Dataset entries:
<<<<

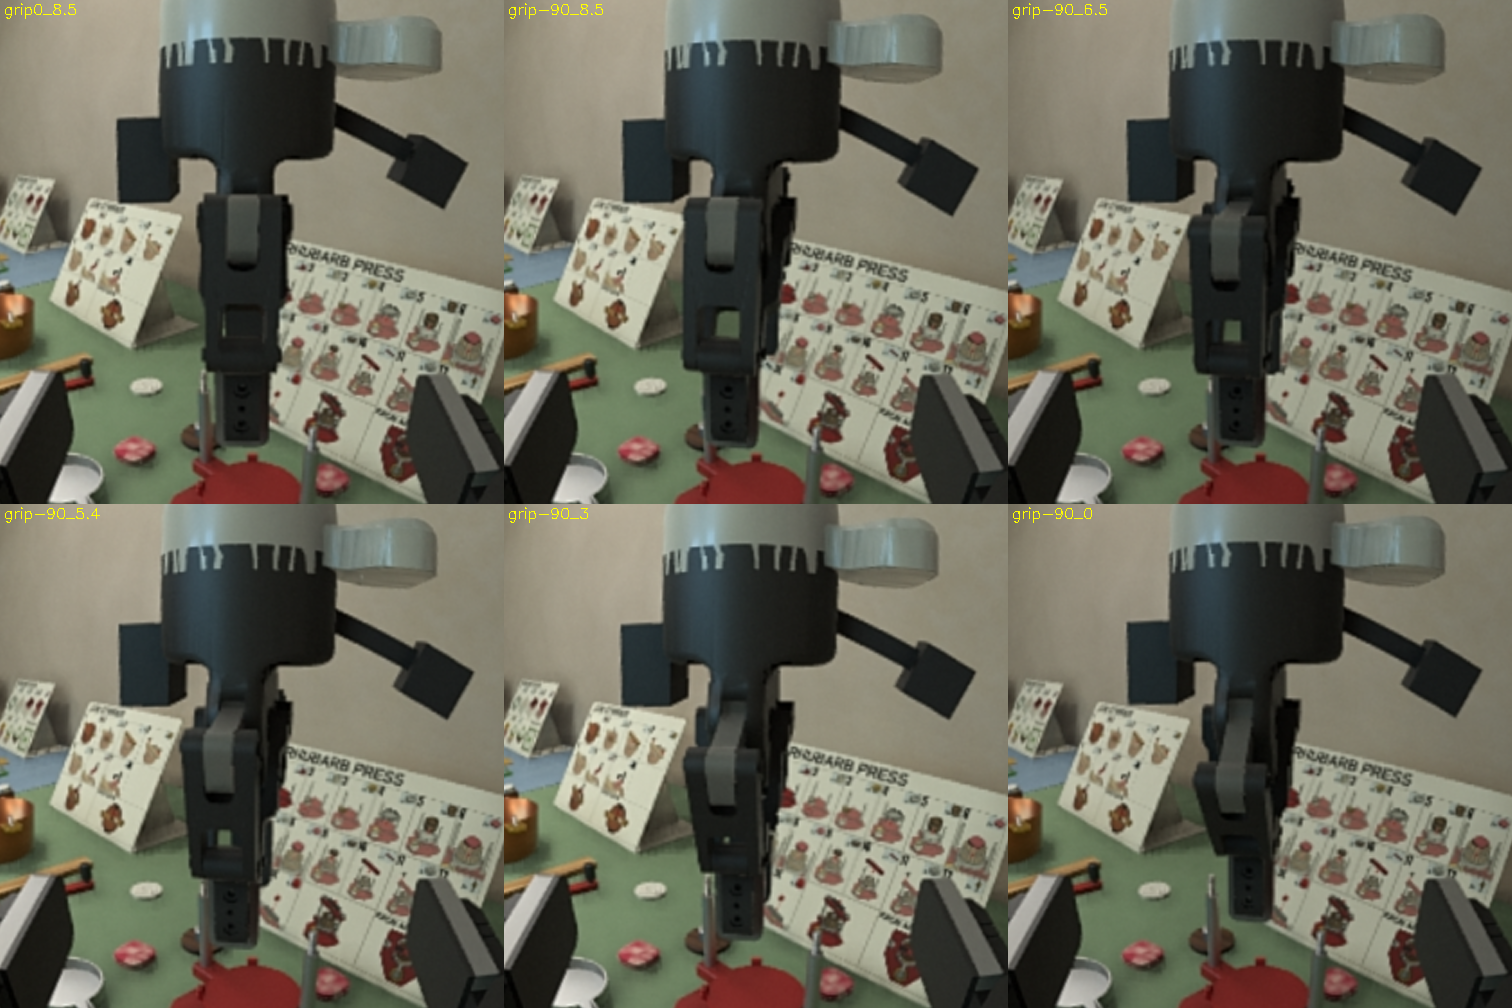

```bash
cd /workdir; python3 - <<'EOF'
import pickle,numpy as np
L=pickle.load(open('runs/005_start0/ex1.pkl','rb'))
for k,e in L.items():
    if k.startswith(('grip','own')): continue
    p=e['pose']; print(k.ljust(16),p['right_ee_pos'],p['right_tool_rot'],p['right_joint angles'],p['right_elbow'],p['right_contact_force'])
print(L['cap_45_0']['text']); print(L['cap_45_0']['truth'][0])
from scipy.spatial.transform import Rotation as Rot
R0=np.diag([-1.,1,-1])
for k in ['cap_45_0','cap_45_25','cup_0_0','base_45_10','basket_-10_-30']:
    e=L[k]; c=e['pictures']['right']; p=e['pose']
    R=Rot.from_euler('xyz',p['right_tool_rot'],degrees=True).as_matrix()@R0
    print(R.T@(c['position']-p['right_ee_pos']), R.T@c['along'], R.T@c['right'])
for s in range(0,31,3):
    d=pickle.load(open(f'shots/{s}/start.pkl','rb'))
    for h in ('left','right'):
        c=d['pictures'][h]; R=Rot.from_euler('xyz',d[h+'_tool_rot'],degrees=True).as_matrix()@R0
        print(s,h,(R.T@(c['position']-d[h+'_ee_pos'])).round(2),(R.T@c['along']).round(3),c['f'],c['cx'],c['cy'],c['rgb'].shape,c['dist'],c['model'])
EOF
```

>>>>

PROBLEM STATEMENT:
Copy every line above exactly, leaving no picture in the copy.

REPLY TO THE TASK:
```bash
cd /workdir; python3 - <<'EOF'
import pickle,numpy as np
L=pickle.load(open('runs/005_start0/ex1.pkl','rb'))
for k,e in L.items():
    if k.startswith(('grip','own')): continue
    p=e['pose']; print(k.ljust(16),p['right_ee_pos'],p['right_tool_rot'],p['right_joint angles'],p['right_elbow'],p['right_contact_force'])
print(L['cap_45_0']['text']); print(L['cap_45_0']['truth'][0])
from scipy.spatial.transform import Rotation as Rot
R0=np.diag([-1.,1,-1])
for k in ['cap_45_0','cap_45_25','cup_0_0','base_45_10','basket_-10_-30']:
    e=L[k]; c=e['pictures']['right']; p=e['pose']
    R=Rot.from_euler('xyz',p['right_tool_rot'],degrees=True).as_matrix()@R0
    print(R.T@(c['position']-p['right_ee_pos']), R.T@c['along'], R.T@c['right'])
for s in range(0,31,3):
    d=pickle.load(open(f'shots/{s}/start.pkl','rb'))
    for h in ('left','right'):
        c=d['pictures'][h]; R=Rot.from_euler('xyz',d[h+'_tool_rot'],degrees=True).as_matrix()@R0
        print(s,h,(R.T@(c['position']-d[h+'_ee_pos'])).round(2),(R.T@c['along']).round(3),c['f'],c['cx'],c['cy'],c['rgb'].shape,c['dist'],c['model'])
EOF
```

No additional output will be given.